Active Comparator: Insulin Patients will receive insulin injection as a routine therapy.	Drug: Insulin Receive insulin following clinician's instruction.

Outcome Measures

Primary Outcome Measures

Adverse effects [2 years]
Primary outcome measures will be the number of participants with adverse events, laboratory abnormalities and other signs of toxicity.

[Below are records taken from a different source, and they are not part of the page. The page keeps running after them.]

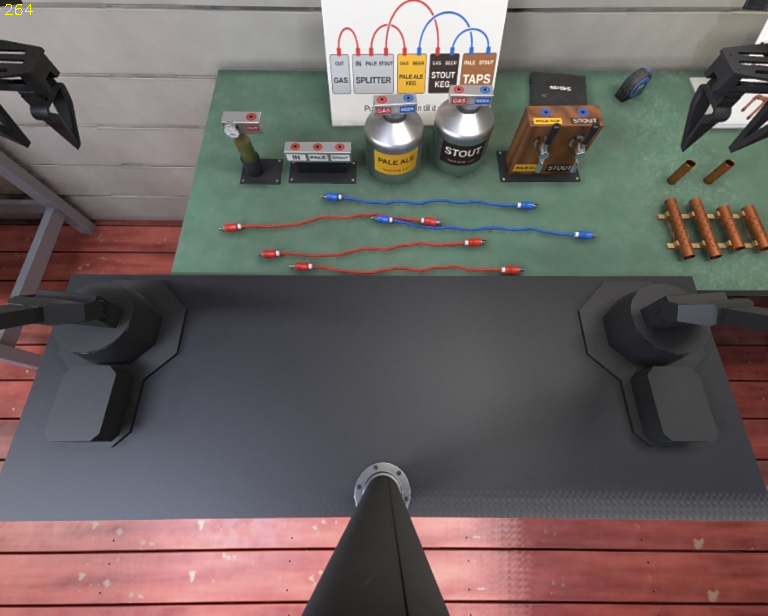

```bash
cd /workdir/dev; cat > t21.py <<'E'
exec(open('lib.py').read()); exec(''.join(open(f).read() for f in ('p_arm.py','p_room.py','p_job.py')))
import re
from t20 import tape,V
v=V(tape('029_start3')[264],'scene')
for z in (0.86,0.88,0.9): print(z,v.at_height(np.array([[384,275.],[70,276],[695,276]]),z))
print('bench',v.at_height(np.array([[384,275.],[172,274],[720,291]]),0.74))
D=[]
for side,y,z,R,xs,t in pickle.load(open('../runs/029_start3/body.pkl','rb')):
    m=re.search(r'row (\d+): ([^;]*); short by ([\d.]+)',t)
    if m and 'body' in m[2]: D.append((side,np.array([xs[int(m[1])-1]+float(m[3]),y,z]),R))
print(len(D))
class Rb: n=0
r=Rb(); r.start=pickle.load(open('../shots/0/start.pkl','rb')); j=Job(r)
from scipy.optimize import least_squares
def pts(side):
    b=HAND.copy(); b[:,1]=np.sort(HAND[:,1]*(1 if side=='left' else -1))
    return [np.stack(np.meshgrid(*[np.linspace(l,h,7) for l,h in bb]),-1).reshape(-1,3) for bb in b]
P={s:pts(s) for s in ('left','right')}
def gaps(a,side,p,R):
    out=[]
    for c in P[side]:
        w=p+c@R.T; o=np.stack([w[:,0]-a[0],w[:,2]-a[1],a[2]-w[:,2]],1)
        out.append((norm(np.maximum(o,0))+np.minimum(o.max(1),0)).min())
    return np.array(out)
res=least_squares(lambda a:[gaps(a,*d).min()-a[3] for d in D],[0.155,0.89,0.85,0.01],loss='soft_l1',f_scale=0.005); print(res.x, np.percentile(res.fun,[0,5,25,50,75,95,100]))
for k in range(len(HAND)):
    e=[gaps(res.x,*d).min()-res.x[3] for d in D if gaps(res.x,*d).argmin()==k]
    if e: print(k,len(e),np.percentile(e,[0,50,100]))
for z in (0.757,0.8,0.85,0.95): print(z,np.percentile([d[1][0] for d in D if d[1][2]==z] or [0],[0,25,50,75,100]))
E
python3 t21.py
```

Particular focus will be on the number and severity of infusion reactions, complications related to infection, and any potential negative impact on the course of diabetes.

Secondary Outcome Measures

Change in HbA1C [2 years]
Measure the HbA1C level after treatment
Change in C-peptide [2 years]
Measure the C-peptide level after treatment
Change in insulin dose [2 years]
Measure insulin dose patient used after treatment
Hypoglycaemic events [2 years]
Measure the number of participants with Hypoglycaemic events
Change in titer of autoantibodies [2 years]
Measure the titer of antoantibodies of participant after treatment
Change in immune cells diversities and quantities. [2 years]
Measure the immune cells diversities and quantities after treatment
Change in autoimmune-related cytokines [2 years]
Measure the change of autoimmune- related cytokines after treatment
Life quality evaluation [2 years]
Number of participants with disturbance of emotion, sleep, resting or energy.

Eligibility Criteria

Criteria

Ages Eligible for Study:

18 Years and Older

Sexes Eligible for Study:

All

Accepts Healthy Volunteers:

Inclusion Criteria:

Type 1 diabetes according to ADA criteria <3 years.
Age≥ 18 years.
Positive for at least one of the anti-islet autoantibodies: GADA, IA2A, ZnT8A
Fasting or postprandial plasma C-peptide more than 100 pmol/L
Written informed consent from the patient or family representative.

Exclusion Criteria:

History or family history of medullary thyroid carcinoma or MEN 2 syndrome;
History of chronic or acute pancreatitis;
Allergic to liraglutide or any components in Victoza®;
Hepatic abnormalities (transaminase > 2 times normal);
Renal impairments (serum creatinine >133 umol/L);
Cardiovascular diseases (hypertension, coronary heart disease, etc.);
Presence of anemia (Hb ≤100g/L), leukopenia (<3.5×109/L);
Presence of disorder in coagulation or anticoagulation, or thrombocytopenia (platelets <100×109/L);
Presence of acute metabolic disorders; In the case of acute ketone acidosis, with blood ketone over 0.3mmol/L and pH lower than 7.30;
Presence of any kind of chronic infection or immune deficiency, including hepatitis B, hepatitis C, HIV, syphilis or tuberculosis, etc.;
Chronic use of systemic glucocorticoids or other immunosuppressive agents for over 3 months;
Any history of malignancy;
Female patients who are pregnant or breastfeeding; any female who is unwilling to use a reliable and effective form of contraception for 2 years after recruitment;
Presence of any infectious diseases, including active skin infections, flu, fever, upper or lower respiratory tract infections; those who wish to participate in the study should keep the infection under control for at least 1 week before receiving Treg product infusion;
Any medical condition that, in the opinion of the investigator, will interfere with safe participation in the trial.